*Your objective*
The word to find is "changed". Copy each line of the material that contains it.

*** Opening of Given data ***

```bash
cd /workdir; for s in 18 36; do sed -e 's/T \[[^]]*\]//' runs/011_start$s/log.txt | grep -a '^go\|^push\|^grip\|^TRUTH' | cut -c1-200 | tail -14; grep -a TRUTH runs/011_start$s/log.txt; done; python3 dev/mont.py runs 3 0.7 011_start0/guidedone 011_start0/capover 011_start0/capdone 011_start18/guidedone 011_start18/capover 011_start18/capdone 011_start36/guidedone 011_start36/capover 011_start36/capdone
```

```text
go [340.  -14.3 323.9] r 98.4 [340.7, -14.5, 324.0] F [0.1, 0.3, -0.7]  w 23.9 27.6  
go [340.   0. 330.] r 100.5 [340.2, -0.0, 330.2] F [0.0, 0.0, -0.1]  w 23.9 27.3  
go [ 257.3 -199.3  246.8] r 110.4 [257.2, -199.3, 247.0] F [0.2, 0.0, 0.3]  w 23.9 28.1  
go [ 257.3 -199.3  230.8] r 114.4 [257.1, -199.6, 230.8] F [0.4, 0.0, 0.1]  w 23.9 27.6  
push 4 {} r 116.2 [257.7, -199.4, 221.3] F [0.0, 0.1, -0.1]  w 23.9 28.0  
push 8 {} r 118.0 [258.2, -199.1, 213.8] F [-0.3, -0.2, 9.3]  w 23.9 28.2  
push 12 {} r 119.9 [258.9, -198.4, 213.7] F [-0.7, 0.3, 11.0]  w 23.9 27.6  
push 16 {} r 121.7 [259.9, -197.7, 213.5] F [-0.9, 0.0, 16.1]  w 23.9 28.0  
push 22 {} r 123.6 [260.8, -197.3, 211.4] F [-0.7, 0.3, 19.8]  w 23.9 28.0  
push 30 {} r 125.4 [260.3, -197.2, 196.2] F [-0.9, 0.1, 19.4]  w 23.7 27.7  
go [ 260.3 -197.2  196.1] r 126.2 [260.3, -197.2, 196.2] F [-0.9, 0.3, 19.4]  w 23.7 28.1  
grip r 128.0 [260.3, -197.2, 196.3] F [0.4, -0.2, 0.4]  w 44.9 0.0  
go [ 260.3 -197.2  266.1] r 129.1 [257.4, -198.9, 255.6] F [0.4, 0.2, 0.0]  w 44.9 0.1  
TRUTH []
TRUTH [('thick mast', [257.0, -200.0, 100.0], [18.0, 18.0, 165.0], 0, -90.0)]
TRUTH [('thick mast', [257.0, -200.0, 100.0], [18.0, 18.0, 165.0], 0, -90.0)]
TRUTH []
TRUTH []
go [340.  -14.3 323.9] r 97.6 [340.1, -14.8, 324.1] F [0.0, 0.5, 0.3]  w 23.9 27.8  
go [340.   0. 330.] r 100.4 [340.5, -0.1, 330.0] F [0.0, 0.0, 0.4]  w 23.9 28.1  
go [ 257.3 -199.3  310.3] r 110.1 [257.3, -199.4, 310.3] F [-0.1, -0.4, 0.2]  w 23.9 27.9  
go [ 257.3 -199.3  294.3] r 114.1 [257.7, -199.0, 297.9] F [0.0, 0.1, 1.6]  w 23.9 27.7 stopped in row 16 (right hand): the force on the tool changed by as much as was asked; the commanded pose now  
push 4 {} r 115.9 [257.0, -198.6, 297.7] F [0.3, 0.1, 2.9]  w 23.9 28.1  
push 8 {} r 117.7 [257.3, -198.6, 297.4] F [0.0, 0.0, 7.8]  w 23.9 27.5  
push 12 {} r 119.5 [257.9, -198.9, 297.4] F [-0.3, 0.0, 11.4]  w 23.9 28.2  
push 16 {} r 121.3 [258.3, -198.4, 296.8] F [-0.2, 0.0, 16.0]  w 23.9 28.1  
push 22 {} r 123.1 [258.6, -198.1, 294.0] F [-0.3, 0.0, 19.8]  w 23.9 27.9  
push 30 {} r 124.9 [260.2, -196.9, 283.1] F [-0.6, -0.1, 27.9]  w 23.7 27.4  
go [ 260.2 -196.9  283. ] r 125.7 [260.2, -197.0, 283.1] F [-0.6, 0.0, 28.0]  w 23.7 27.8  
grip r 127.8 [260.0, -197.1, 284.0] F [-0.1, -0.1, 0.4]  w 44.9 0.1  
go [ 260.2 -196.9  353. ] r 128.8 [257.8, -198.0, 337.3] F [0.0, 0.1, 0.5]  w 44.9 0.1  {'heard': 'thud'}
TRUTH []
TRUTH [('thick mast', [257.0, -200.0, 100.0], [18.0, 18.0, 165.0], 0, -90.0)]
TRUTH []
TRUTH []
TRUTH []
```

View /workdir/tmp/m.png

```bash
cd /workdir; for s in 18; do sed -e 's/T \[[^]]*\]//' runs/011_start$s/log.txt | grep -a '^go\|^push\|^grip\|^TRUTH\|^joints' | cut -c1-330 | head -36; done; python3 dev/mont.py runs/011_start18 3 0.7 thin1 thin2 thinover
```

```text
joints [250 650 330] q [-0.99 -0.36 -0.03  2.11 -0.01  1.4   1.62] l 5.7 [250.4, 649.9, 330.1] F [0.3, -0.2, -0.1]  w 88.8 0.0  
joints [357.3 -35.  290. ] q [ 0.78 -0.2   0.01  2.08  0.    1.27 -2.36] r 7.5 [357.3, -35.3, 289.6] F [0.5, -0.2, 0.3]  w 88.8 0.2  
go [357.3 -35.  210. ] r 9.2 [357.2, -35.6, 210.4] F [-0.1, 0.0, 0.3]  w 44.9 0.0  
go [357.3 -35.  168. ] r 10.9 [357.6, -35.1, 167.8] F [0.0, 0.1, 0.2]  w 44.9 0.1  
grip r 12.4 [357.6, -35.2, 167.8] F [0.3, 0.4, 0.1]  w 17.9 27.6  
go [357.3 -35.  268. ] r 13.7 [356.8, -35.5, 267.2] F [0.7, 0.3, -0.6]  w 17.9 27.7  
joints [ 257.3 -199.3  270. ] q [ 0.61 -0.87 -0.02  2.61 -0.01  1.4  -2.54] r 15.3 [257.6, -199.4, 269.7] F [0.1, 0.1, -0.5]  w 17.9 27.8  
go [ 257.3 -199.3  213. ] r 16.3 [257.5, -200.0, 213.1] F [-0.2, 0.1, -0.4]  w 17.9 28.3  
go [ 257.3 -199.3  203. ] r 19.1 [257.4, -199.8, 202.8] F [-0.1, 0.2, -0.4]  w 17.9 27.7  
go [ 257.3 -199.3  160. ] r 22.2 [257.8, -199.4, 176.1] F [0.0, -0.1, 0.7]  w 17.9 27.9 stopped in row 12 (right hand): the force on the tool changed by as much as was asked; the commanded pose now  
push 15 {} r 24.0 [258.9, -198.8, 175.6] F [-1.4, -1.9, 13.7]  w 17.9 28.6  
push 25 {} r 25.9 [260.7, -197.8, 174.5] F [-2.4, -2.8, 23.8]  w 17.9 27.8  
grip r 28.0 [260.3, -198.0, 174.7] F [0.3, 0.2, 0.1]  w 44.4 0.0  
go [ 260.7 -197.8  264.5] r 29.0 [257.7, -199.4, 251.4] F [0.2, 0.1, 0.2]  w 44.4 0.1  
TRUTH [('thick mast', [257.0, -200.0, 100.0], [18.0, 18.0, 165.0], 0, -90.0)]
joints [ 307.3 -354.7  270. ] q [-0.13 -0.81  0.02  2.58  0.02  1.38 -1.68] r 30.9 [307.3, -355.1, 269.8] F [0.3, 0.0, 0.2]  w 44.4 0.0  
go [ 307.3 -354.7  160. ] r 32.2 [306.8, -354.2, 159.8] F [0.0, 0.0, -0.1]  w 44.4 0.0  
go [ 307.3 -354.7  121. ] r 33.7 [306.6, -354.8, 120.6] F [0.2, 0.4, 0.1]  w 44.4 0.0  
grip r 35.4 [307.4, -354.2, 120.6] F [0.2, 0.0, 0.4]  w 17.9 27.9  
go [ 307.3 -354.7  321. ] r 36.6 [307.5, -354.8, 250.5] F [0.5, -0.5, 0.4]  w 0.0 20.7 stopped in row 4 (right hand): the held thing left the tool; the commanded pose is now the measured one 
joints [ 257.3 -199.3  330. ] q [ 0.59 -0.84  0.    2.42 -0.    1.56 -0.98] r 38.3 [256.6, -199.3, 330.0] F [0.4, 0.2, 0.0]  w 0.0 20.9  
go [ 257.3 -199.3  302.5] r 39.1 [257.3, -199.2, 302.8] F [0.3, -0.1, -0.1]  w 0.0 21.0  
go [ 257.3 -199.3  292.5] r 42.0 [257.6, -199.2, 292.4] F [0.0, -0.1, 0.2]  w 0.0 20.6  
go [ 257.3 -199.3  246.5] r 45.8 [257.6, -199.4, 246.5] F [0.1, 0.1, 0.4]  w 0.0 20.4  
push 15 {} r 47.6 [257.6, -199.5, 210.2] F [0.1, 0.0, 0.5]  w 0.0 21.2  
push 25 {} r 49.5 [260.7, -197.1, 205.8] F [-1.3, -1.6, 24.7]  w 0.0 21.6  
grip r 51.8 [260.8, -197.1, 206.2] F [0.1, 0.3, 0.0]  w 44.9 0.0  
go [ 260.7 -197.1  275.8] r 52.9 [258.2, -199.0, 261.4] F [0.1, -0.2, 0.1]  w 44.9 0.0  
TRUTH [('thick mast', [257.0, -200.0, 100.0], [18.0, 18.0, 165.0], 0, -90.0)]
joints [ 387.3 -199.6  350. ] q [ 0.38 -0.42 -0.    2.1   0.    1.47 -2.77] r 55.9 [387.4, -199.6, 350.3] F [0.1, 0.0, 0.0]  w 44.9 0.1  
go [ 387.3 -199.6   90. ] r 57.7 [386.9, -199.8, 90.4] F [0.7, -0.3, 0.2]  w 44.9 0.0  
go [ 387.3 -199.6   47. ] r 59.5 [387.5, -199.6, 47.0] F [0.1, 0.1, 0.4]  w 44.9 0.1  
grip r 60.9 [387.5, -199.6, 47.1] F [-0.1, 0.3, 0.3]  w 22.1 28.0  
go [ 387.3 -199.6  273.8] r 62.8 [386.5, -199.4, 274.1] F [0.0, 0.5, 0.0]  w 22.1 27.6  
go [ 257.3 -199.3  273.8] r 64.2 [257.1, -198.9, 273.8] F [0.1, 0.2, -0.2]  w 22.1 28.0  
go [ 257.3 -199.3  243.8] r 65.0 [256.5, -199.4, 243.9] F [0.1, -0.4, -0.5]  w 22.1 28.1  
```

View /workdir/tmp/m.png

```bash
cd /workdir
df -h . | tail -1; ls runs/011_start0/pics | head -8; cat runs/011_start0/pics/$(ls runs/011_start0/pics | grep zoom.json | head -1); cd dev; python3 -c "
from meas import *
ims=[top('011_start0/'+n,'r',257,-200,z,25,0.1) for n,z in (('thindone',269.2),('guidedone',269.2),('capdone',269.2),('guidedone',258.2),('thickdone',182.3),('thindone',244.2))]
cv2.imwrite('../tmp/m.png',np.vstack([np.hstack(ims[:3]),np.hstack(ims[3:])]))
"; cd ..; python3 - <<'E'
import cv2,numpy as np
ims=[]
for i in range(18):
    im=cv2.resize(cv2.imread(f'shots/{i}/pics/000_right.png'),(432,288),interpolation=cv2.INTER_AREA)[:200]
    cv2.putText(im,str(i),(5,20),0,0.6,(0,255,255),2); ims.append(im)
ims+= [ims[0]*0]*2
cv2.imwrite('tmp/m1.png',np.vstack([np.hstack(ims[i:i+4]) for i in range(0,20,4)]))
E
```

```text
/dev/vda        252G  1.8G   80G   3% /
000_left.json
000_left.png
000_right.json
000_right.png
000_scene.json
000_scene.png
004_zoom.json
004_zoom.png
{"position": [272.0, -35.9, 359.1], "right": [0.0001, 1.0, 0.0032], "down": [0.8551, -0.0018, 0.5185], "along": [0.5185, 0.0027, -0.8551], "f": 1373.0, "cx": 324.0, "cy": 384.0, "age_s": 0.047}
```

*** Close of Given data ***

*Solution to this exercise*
go [ 257.3 -199.3  294.3] r 114.1 [257.7, -199.0, 297.9] F [0.0, 0.1, 1.6]  w 23.9 27.7 stopped in row 16 (right hand): the force on the tool changed by as much as was asked; the commanded pose now  
go [ 257.3 -199.3  160. ] r 22.2 [257.8, -199.4, 176.1] F [0.0, -0.1, 0.7]  w 17.9 27.9 stopped in row 12 (right hand): the force on the tool changed by as much as was asked; the commanded pose now  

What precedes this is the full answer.